A worldwide pandemic of the sort infectious disease experts have warned has come many times before and will come many times again may kill millions, unless massive civic efforts are made to stop it? That sounds unpleasant. Perhaps your entire field of expertise and every world expert is simply wrong, based on these figures I spent the weekend looking up on the internet. Let us assume so, and move on.

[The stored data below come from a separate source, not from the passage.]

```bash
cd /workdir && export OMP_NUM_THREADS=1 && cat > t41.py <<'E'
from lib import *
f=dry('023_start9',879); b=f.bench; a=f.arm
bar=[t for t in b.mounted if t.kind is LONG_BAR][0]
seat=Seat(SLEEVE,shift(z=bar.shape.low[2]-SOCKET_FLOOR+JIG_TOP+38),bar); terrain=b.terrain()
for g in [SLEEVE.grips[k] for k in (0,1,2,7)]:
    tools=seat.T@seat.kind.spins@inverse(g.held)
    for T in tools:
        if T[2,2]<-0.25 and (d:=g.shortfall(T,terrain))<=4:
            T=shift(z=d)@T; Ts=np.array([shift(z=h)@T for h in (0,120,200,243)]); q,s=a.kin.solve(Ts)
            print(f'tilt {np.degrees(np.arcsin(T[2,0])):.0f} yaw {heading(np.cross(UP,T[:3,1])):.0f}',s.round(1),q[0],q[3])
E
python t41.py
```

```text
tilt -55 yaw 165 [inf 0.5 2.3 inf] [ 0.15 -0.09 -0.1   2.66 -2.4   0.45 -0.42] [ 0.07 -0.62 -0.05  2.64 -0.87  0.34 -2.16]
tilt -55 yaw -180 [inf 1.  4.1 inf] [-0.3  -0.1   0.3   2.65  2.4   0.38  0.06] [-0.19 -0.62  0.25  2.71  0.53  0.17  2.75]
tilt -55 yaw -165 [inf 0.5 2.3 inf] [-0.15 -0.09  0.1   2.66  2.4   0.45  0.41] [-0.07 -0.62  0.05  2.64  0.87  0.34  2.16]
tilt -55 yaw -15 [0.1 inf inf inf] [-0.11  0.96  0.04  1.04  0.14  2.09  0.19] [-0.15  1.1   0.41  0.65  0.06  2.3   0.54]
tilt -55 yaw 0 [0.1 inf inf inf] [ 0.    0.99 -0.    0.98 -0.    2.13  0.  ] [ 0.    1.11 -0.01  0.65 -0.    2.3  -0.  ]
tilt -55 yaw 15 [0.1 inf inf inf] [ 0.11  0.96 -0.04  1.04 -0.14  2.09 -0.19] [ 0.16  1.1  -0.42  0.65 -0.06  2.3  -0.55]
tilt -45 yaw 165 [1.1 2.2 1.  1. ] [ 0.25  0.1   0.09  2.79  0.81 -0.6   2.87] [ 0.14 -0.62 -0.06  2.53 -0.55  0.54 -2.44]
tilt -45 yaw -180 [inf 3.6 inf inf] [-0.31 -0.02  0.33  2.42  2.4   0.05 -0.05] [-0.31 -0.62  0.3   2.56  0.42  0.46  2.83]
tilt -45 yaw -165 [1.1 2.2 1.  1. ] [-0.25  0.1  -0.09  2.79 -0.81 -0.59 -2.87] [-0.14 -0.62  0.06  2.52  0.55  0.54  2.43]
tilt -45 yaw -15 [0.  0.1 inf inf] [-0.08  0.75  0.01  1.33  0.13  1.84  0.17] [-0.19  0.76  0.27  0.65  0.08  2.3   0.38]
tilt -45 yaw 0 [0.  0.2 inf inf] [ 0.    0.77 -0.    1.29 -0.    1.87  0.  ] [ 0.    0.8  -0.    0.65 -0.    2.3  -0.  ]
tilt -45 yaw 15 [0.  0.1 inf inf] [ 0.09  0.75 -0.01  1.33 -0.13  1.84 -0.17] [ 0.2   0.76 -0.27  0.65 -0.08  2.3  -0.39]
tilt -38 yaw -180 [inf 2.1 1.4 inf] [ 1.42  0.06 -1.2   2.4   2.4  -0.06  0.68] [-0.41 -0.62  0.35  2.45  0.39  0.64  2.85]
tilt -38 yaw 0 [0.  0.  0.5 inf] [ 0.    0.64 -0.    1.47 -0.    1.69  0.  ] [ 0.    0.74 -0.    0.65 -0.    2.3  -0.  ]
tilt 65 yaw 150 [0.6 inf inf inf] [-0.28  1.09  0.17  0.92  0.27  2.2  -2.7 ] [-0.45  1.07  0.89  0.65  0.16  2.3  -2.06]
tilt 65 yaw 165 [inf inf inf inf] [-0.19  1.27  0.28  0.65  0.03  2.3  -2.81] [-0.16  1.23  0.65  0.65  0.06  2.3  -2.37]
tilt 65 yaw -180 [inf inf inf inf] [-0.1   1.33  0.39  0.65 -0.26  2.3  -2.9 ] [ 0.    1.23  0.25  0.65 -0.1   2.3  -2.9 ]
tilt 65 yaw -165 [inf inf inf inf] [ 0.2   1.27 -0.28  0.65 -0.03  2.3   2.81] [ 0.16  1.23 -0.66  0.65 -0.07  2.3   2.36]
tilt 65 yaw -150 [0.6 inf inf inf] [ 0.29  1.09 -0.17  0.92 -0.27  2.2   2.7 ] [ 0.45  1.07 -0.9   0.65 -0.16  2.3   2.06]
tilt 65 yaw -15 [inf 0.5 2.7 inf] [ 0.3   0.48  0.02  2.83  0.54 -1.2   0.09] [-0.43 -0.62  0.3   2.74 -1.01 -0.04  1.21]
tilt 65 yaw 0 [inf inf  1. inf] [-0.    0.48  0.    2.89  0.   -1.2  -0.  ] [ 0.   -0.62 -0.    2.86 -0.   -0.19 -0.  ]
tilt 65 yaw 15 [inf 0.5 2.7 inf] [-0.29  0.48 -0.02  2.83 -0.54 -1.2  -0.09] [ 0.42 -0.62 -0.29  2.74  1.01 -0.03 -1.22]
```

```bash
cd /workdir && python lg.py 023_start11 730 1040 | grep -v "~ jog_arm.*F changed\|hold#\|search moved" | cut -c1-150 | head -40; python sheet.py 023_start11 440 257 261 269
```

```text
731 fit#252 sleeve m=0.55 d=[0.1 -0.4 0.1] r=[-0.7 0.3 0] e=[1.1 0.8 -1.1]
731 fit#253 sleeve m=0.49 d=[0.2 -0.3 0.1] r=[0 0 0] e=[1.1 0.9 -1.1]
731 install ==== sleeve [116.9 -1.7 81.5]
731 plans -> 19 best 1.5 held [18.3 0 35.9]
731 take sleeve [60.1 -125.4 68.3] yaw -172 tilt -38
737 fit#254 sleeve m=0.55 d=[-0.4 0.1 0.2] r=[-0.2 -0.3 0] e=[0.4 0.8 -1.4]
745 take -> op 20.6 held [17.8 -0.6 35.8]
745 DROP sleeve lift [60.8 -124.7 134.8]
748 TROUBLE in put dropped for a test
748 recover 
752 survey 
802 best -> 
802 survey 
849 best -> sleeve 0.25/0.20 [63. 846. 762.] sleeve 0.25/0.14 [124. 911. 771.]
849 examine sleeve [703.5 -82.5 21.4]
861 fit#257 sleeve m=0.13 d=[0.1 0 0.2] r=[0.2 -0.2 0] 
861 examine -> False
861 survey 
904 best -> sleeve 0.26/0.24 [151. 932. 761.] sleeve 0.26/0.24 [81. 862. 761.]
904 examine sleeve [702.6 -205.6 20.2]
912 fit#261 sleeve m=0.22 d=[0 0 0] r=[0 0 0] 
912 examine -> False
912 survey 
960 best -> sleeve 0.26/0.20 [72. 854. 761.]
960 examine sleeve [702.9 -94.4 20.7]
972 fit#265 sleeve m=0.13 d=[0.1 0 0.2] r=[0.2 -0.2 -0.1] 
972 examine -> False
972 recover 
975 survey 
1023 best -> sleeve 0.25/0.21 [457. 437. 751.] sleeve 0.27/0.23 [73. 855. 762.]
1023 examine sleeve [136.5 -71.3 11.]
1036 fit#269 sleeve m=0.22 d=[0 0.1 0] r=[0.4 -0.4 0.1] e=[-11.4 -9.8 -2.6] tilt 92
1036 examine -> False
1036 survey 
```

It is a team so Kudlowesque that it includes Larry Kudlow himself.
The rest of the Post report describes a similar miasma of magical thinking, among the Trump team, though peppered with the usual quotes from the usual toxic administration liars piping up with claims of success so gaudy to appear outright delusional. Trump receives a visit from Laura Ingraham and her show’s team of quacks. Trump lurches into believing a new drug he has just heard of may be the cure needed all along, not because there is evidence for it but because Trump cannot stomach an alternative scenario in which it is not. The federal government of the United States of America is continually bent to and fro to support the Trump team’s latest whims, taking top-tier attention, repeatedly, off the most urgent real concerns.
Vice President Mike Pence’s chief of staff Marc Short emerged as a “vocal” sceptic in opposition to The Actual Experts, and said in internal White House discussions that he “did not believe the death toll would ever get to 60,000 and that the administration was overreacting, damaging the economy and the president’s chances for reelection.”
His skepticism was based on what? We do not know. But the death count is currently nearing 70,000, and is likely to reach 80,000 and 90,000 in short order, and Marc Short is likely not spending a single moment reflecting on his catastrophic wrongness; rank sociopathy seems to be the only consistent trait required for holding any top Trump team position. Despite Short’s failure he evidently continues to be successful in his push to “reopen” the economy and resume normalcy, suggesting that nobody else in the White House finds the deadly collapse of their own predictions and gambles to be worth revisiting either.